Our Take
The DOL is closing a loophole that let employers classify salaried workers as exempt while routinely assigning them nonexempt work—but only if the nonexempt duties stay occasional, not primary.
Why it matters
HR teams managing hybrid exempt/nonexempt staffing need to know where the line sits. The DOL has fielded multiple overtime calculation questions since relaunching its opinion letter program in mid-2025, signaling confusion in the field.
Do this week
HR: audit your exempt employee time logs and job descriptions before Q2 budget close so you can flag any role where nonexempt duties have become the norm.
DOL narrows the exempt worker exception
The Department of Labor has confirmed that overtime-exempt salaried workers can perform nonexempt (hourly) duties without automatically losing their exempt status, provided those duties remain secondary to their primary exempt role. The guidance addresses a recurring compliance question the DOL has fielded multiple times since reopening its opinion letter program in mid-2025 (per HR Dive reporting).

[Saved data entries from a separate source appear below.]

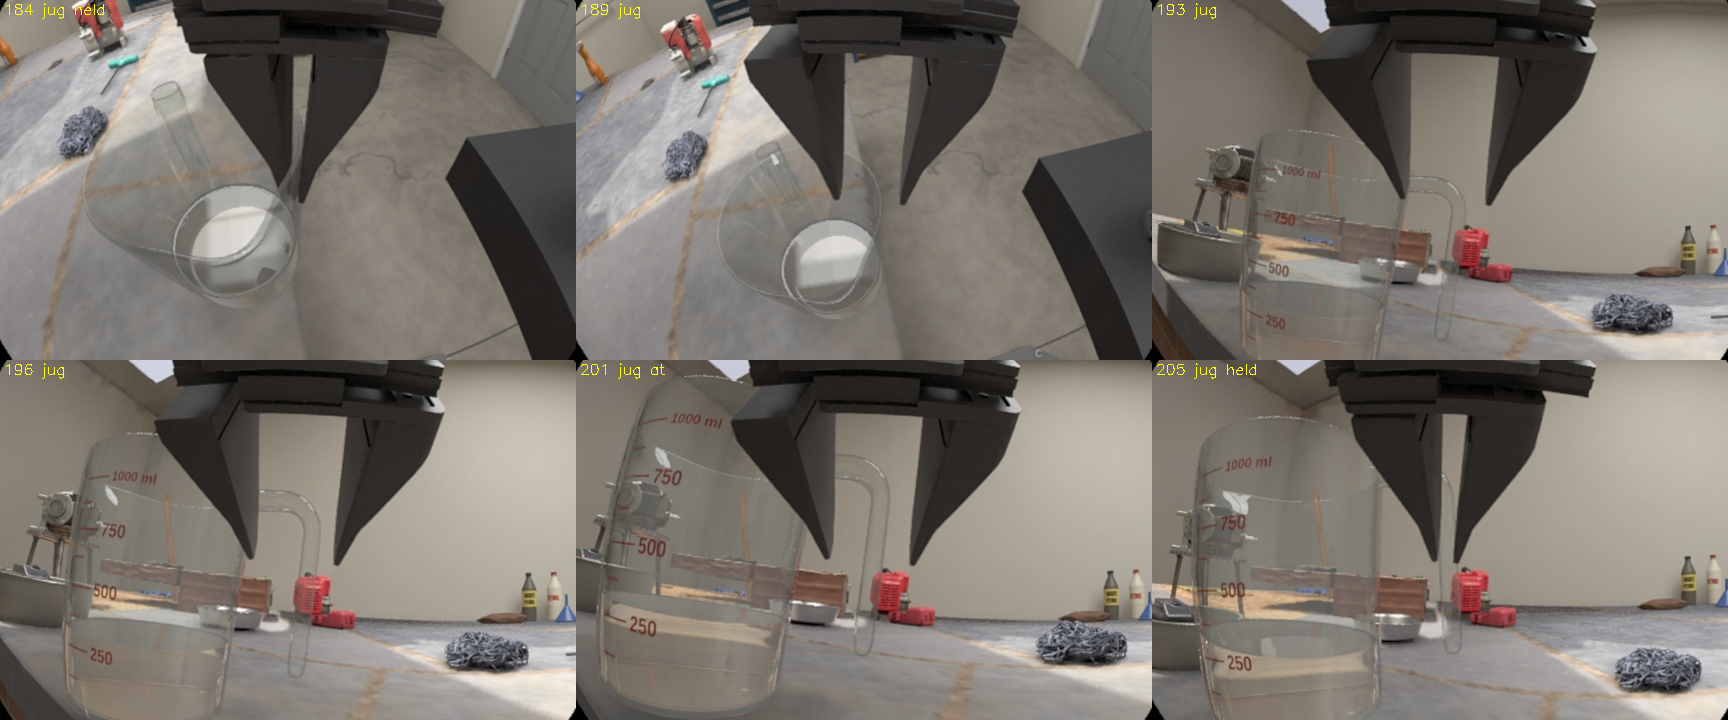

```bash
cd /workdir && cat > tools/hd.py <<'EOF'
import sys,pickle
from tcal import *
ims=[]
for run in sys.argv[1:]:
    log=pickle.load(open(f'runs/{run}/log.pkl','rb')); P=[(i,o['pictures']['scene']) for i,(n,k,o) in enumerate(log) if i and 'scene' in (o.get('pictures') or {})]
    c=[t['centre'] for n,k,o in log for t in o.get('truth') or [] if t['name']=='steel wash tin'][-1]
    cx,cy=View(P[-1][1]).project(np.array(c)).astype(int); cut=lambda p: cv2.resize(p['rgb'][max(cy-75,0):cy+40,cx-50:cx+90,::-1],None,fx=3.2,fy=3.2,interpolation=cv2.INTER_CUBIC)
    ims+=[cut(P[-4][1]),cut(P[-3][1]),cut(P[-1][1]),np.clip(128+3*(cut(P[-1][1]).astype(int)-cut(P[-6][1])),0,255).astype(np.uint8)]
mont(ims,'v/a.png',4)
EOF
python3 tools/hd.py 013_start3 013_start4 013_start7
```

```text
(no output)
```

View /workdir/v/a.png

The ruling does not create a new rule. It clarifies application of the "primary duty" test, the existing standard under the Fair Labor Standards Act. An exempt employee's classification stands if their exempt duties consume the bulk of their work time, even if they spend some hours on nonexempt tasks.
The frequency of DOL inquiries on this topic since mid-2025 suggests widespread uncertainty about where the boundary sits. Employers have been wrestling with staffing flexibility in flatter organizations, where exempt staff often patch gaps by handling hourly work.
Misclassification remains a payroll liability
The guidance does not give employers a free pass to shift exempt workers into nonexempt work. If nonexempt duties become primary or regular, the worker should be reclassified and paid overtime. Failure to reclassify exposes the employer to back-pay claims and penalties.
The DOL's repeated clarifications on overtime math since mid-2025 point to a compliance maturity gap. Many HR teams do not have clear documentation of what each exempt role actually does day-to-day, making it hard to defend the "primary duty" claim in an audit.
Document primary duties now, not in discovery
Pull your exempt org chart and cross-reference it against actual time allocation. If an exempt employee spends 40% or more of their hours on nonexempt work, start the reclassification conversation with payroll. If duties are genuinely mixed and secondary, document the split in writing and retain time records that support it.
The DOL opinion letter program is active and fielding questions. If your role sits in a gray zone, consider requesting a private letter ruling from the Wage and Hour Division before an audit forces the issue.